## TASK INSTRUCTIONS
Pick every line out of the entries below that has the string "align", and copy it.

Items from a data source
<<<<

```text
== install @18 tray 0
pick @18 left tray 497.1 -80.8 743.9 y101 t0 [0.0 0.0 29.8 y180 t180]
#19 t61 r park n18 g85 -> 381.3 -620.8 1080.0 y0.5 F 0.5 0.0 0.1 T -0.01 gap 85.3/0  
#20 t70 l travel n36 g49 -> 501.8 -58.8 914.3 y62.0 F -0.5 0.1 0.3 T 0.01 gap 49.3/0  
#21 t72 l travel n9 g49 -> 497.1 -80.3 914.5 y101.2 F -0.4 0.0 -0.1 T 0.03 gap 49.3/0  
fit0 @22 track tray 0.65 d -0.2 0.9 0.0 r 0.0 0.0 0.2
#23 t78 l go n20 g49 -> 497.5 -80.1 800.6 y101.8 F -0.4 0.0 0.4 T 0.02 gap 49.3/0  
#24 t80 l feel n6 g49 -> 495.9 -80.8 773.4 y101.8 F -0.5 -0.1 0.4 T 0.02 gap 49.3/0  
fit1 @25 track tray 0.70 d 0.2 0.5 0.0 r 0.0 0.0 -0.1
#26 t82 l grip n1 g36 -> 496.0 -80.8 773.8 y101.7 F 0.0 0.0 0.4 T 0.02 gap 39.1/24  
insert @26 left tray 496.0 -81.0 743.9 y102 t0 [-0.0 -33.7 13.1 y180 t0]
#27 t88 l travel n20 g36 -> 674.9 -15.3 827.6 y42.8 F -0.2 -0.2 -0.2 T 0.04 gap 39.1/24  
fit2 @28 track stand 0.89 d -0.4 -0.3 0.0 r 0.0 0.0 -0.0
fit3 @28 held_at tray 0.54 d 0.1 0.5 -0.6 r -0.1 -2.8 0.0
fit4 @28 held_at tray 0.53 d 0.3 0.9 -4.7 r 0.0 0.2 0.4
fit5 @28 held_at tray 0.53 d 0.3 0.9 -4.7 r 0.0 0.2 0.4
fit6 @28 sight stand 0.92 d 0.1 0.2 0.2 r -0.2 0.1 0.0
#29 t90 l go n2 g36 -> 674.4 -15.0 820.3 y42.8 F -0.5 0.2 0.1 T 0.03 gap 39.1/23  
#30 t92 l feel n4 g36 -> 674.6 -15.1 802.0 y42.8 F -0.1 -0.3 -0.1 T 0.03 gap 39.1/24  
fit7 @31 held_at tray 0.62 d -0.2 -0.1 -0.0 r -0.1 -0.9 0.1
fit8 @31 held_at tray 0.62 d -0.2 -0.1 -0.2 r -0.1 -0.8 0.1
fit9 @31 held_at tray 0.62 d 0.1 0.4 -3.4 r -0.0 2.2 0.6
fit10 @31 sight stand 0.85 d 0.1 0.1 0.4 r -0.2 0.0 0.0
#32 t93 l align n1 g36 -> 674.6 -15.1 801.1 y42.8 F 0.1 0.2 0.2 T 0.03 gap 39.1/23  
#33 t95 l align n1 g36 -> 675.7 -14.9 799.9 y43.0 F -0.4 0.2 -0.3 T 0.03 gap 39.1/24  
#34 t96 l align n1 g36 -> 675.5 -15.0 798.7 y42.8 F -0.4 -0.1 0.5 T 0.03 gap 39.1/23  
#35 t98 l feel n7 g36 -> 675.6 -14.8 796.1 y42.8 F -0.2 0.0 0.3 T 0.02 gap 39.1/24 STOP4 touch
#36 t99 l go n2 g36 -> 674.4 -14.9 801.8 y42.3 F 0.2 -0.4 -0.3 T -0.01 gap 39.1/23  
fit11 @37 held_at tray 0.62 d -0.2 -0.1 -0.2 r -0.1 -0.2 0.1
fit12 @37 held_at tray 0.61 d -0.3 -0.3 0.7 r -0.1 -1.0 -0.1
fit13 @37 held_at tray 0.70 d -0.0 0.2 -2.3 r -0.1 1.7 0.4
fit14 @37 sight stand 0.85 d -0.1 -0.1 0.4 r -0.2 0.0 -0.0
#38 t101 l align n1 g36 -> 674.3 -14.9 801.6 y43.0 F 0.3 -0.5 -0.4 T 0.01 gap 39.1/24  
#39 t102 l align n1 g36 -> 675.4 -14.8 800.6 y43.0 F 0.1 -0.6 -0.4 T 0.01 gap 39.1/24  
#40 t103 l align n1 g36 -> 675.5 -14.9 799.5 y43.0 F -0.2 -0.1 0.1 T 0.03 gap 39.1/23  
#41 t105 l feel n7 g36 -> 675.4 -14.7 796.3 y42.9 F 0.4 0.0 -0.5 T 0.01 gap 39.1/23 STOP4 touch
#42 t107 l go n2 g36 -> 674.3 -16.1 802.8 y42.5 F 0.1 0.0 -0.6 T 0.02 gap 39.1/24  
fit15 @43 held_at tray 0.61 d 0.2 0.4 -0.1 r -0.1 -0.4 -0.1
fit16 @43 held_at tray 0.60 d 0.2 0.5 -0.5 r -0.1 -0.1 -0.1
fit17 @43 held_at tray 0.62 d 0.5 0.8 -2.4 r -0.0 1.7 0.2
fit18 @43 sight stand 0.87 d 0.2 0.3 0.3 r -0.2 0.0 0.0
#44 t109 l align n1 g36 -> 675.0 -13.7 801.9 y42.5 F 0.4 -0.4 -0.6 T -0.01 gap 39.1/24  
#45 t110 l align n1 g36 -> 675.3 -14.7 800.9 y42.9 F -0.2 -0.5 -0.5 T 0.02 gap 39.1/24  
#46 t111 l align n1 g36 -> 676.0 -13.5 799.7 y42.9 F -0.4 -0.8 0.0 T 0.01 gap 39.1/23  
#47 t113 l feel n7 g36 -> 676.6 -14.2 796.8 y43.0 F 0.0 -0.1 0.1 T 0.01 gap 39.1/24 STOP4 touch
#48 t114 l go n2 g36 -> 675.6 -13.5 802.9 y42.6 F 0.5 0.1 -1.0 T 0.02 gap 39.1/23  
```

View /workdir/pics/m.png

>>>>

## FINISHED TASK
#32 t93 l align n1 g36 -> 674.6 -15.1 801.1 y42.8 F 0.1 0.2 0.2 T 0.03 gap 39.1/23  
#33 t95 l align n1 g36 -> 675.7 -14.9 799.9 y43.0 F -0.4 0.2 -0.3 T 0.03 gap 39.1/24  
#34 t96 l align n1 g36 -> 675.5 -15.0 798.7 y42.8 F -0.4 -0.1 0.5 T 0.03 gap 39.1/23  
#38 t101 l align n1 g36 -> 674.3 -14.9 801.6 y43.0 F 0.3 -0.5 -0.4 T 0.01 gap 39.1/24  
#39 t102 l align n1 g36 -> 675.4 -14.8 800.6 y43.0 F 0.1 -0.6 -0.4 T 0.01 gap 39.1/24  
#40 t103 l align n1 g36 -> 675.5 -14.9 799.5 y43.0 F -0.2 -0.1 0.1 T 0.03 gap 39.1/23  
#44 t109 l align n1 g36 -> 675.0 -13.7 801.9 y42.5 F 0.4 -0.4 -0.6 T -0.01 gap 39.1/24  
#45 t110 l align n1 g36 -> 675.3 -14.7 800.9 y42.9 F -0.2 -0.5 -0.5 T 0.02 gap 39.1/24  
#46 t111 l align n1 g36 -> 676.0 -13.5 799.7 y42.9 F -0.4 -0.8 0.0 T 0.01 gap 39.1/23  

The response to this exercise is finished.